CHIP Error Tolerance

In all current CHIP courses, the default tolerance allowed for essentially all of the numerical answers is 1 % of the correct answer. Please read on to see what correct answer refers to as far as these CHIP problems are concerned.

  1. How CHIP correct answers are arrived at:

    Unless otherwise noted, treat all numerical values given in CHIP problems as if they were exact. Use the physical and other constants as provided in the tables linked from CHIP or in your texts. Do not round the values at intermediate stages. Enter at least 3 significant figures in all numerical answers you put in CHIP answer boxes.

  2. 1 % error tolerance:

    1 % error tolerance means that any answer which is within 1 % deviation in either direction from the correct answer as above will be accepted as correct. In cases where the correct answer happens to be either anomalously small or even zero for some randomly generated input values in the problem, we try to allow a reasonable absolute tolerance rather than the default 1 %. Also for occasional problems which clearly demand more (or less) accuracy, this limit may be tightened or relaxed as necessary (and a statement to this effect will be provided).

  3. Common mistakes:

  4. Is physics about giving many significant digits?

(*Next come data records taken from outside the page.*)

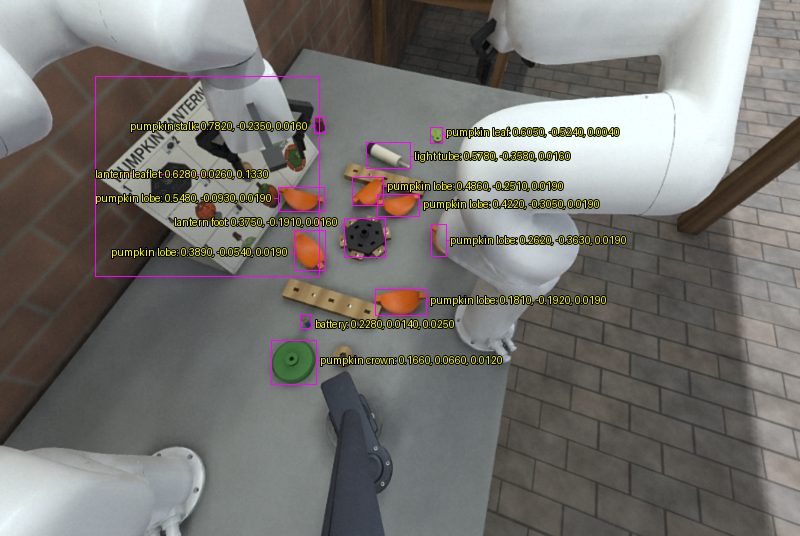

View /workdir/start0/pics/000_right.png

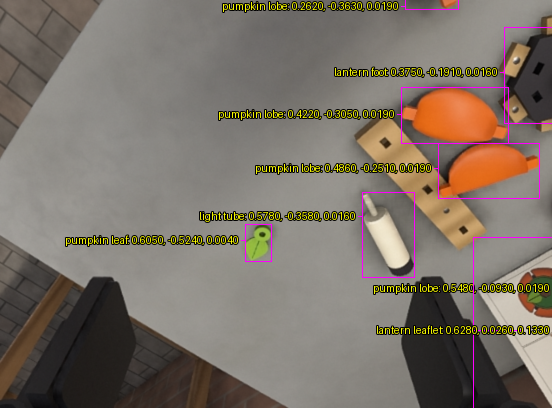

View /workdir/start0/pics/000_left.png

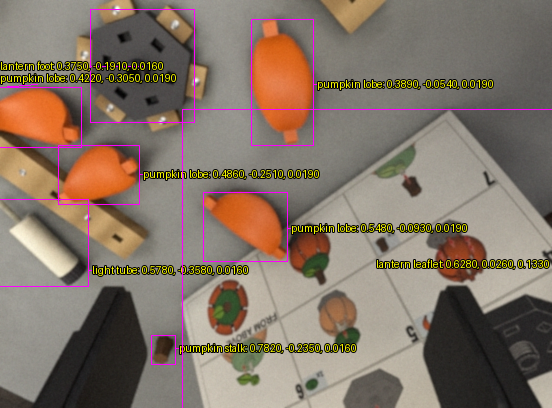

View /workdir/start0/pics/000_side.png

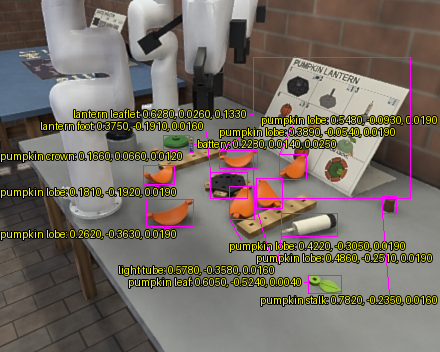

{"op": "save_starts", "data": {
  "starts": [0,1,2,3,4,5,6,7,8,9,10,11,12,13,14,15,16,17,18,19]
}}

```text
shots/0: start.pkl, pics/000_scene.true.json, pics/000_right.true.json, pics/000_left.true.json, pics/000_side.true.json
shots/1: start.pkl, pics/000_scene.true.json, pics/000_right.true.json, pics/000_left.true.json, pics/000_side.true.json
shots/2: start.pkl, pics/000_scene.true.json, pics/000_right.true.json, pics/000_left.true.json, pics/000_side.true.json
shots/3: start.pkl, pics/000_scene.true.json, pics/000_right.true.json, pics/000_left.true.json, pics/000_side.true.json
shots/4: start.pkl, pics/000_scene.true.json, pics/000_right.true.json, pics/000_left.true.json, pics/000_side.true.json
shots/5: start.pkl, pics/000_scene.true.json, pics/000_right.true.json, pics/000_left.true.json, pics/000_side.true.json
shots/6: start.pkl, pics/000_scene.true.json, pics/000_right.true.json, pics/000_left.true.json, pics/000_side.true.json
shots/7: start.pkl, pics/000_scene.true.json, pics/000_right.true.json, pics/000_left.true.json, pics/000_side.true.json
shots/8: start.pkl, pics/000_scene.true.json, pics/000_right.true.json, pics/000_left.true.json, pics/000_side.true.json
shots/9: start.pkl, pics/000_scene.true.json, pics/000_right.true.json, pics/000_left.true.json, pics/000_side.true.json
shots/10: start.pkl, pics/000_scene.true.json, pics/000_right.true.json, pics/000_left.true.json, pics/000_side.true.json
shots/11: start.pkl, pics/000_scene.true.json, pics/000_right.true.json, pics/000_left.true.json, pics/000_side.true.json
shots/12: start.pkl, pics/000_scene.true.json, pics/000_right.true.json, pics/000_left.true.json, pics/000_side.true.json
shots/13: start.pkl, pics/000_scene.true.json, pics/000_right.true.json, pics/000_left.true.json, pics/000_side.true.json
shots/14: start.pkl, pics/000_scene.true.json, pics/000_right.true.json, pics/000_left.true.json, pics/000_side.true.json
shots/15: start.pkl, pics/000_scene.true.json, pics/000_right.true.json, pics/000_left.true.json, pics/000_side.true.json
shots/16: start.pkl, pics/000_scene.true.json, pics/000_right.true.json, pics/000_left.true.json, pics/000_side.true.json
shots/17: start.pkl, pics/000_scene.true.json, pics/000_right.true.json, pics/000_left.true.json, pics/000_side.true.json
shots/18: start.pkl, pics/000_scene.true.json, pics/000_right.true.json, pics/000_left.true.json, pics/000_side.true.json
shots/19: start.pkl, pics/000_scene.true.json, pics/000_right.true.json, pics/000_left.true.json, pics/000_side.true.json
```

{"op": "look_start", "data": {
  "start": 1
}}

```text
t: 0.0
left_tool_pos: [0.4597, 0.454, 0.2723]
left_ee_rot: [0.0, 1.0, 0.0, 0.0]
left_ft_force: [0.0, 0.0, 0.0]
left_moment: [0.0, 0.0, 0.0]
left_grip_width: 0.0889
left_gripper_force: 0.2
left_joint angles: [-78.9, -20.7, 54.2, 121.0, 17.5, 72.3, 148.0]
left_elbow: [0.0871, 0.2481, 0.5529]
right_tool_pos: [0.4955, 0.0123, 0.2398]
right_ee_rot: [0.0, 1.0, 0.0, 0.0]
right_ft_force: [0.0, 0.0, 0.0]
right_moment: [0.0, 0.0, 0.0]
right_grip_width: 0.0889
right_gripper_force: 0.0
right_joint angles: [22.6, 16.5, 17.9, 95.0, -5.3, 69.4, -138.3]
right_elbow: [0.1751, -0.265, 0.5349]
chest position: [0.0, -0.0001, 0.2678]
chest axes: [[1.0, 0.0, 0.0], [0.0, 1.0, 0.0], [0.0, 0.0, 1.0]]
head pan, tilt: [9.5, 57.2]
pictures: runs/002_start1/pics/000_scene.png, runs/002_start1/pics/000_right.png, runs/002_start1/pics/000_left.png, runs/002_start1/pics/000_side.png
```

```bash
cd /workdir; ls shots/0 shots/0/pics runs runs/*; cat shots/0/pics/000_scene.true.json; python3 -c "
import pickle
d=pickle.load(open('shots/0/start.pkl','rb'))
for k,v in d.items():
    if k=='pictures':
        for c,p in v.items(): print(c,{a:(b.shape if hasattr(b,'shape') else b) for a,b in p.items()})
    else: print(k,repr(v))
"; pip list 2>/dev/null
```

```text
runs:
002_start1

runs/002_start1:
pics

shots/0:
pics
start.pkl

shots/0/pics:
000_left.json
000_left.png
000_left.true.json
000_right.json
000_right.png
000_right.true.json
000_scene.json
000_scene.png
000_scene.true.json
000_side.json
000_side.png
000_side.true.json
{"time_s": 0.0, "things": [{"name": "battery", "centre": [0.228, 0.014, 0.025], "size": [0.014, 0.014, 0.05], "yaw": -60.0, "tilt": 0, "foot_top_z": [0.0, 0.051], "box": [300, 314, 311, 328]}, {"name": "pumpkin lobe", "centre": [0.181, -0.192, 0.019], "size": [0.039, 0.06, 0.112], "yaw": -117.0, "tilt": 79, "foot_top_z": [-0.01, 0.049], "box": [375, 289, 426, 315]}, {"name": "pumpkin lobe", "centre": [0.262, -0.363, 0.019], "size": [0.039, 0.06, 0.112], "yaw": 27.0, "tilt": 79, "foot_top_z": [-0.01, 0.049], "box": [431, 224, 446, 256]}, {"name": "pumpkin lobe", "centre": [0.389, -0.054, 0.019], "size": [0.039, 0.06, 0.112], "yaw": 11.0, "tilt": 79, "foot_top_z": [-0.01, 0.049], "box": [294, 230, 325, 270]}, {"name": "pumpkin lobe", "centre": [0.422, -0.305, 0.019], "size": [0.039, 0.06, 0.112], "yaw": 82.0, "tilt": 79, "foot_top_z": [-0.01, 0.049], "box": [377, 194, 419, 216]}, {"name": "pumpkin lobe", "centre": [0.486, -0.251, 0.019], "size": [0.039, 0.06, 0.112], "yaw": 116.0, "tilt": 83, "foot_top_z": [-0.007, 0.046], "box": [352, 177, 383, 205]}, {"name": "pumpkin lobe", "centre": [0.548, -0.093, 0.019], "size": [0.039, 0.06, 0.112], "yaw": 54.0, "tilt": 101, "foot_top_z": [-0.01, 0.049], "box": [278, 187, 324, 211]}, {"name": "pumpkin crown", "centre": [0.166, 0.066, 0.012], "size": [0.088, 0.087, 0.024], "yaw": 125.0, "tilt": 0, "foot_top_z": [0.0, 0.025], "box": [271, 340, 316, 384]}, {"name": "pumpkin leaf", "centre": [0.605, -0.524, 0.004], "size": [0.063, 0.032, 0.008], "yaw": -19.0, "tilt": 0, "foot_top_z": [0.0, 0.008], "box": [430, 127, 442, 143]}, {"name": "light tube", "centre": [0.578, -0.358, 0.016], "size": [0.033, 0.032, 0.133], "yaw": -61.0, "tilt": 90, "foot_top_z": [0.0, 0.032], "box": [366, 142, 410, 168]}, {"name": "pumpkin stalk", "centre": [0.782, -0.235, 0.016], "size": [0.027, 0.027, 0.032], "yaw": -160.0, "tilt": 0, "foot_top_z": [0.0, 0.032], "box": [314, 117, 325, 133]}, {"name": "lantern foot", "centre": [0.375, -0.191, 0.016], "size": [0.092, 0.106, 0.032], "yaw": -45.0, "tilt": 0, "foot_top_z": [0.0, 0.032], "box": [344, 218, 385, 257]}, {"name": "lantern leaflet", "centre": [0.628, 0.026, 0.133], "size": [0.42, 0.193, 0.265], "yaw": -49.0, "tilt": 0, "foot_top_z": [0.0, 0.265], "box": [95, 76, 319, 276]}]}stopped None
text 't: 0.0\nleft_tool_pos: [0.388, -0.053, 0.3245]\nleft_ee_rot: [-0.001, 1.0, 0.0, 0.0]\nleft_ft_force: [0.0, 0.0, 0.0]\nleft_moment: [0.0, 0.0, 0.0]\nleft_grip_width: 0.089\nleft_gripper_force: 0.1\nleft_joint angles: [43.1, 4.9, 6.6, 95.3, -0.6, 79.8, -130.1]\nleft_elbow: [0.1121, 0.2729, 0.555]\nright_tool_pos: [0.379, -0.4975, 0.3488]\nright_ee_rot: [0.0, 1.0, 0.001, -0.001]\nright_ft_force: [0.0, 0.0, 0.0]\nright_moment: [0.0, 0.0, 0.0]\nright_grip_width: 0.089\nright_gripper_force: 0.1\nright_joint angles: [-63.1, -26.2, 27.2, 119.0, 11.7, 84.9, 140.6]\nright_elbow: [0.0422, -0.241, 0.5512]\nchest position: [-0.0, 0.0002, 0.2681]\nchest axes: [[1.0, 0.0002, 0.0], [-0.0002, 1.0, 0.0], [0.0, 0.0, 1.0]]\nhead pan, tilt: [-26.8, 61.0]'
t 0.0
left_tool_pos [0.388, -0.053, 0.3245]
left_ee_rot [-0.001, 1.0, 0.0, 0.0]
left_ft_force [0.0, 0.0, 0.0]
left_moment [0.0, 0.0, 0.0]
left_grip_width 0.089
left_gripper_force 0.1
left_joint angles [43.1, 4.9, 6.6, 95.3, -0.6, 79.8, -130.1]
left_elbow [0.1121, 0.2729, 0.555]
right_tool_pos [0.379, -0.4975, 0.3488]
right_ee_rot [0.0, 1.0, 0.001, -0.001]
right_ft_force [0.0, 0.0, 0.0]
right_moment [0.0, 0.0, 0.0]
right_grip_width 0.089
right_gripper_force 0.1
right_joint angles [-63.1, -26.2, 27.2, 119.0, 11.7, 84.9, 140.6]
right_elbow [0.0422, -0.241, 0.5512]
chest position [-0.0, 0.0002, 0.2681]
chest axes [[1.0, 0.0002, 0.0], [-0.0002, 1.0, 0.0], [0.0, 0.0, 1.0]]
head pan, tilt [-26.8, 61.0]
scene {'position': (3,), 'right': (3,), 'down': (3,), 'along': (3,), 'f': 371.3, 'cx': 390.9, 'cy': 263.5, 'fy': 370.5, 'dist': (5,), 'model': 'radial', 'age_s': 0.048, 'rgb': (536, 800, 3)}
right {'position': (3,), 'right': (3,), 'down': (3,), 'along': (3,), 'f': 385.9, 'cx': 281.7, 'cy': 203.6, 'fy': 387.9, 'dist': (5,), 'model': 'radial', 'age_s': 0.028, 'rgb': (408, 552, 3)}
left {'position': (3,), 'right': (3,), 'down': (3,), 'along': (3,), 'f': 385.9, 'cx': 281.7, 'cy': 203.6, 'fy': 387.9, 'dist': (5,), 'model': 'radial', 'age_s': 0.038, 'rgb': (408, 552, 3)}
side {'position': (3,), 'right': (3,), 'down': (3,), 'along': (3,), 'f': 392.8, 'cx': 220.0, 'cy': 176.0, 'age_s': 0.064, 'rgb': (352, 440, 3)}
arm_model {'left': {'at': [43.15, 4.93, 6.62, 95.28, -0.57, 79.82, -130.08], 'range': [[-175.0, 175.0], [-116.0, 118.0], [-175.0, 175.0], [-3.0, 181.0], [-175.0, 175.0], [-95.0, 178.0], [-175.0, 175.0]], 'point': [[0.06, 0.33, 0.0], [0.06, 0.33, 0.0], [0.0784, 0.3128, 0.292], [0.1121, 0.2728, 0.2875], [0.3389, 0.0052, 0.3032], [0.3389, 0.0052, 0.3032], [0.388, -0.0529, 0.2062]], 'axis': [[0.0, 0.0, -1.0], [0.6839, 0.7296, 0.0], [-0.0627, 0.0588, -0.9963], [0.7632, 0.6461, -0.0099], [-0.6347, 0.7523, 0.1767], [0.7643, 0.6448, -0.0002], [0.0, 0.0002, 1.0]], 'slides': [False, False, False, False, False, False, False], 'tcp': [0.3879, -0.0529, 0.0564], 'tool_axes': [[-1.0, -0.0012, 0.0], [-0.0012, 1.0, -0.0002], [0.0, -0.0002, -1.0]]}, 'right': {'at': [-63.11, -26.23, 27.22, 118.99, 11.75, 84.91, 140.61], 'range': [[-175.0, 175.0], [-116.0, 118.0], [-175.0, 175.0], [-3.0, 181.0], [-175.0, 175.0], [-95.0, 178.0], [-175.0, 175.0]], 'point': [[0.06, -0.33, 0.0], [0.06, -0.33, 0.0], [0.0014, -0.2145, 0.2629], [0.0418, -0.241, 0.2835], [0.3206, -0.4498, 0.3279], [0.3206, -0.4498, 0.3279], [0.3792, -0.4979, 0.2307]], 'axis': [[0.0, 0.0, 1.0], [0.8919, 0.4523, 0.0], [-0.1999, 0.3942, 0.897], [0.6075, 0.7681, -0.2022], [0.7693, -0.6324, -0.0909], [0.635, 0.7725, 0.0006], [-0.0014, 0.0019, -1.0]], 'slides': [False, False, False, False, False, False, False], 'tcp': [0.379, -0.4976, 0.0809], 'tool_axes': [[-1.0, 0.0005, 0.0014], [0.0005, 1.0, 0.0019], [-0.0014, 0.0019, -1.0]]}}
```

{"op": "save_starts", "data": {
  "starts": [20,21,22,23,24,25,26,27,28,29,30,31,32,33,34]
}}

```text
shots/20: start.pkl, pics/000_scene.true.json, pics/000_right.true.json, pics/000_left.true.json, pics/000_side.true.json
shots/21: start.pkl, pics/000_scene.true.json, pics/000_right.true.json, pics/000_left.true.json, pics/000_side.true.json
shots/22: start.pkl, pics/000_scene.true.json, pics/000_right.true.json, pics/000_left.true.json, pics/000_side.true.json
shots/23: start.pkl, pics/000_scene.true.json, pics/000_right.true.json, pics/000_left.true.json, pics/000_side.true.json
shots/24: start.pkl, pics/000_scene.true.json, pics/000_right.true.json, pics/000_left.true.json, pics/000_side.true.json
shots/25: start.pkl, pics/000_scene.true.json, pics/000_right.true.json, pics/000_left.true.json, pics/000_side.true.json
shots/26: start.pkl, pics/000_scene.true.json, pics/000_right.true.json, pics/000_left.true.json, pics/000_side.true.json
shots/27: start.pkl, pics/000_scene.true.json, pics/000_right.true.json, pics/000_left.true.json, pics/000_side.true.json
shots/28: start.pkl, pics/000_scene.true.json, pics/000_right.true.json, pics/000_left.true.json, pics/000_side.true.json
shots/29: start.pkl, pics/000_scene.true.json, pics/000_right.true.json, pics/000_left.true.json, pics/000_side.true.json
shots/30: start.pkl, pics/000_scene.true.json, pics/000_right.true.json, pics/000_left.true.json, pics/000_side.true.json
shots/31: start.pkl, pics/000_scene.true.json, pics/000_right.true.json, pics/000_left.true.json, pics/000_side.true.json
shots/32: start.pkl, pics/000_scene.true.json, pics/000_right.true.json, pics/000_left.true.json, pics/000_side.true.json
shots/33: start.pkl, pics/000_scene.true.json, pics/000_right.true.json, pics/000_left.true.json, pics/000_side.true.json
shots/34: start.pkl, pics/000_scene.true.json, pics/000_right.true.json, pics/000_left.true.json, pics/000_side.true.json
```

    No! Physics is not about calculating many digits per se, but it is about analyzing the essential features of a problem, applying the underlying concepts, and obtaining quantitative results. The result in numerical form must be given only to the precision warranted by the input data. However, the CHIP exercises are providing a hypothetical environment where all input data are treated as if they were exact - primarily because the original sources of many of the CHIP problems do not consistently specify the accuracies of the input numbers and also because of the need to produce randomized input numbers. In light of this situation, we decided that CHIP exercises will mainly test your understanding of which concepts are relevant and how they apply quantitatively - rather than the specific relationships between the precision of the input data and that of the resulting predictions.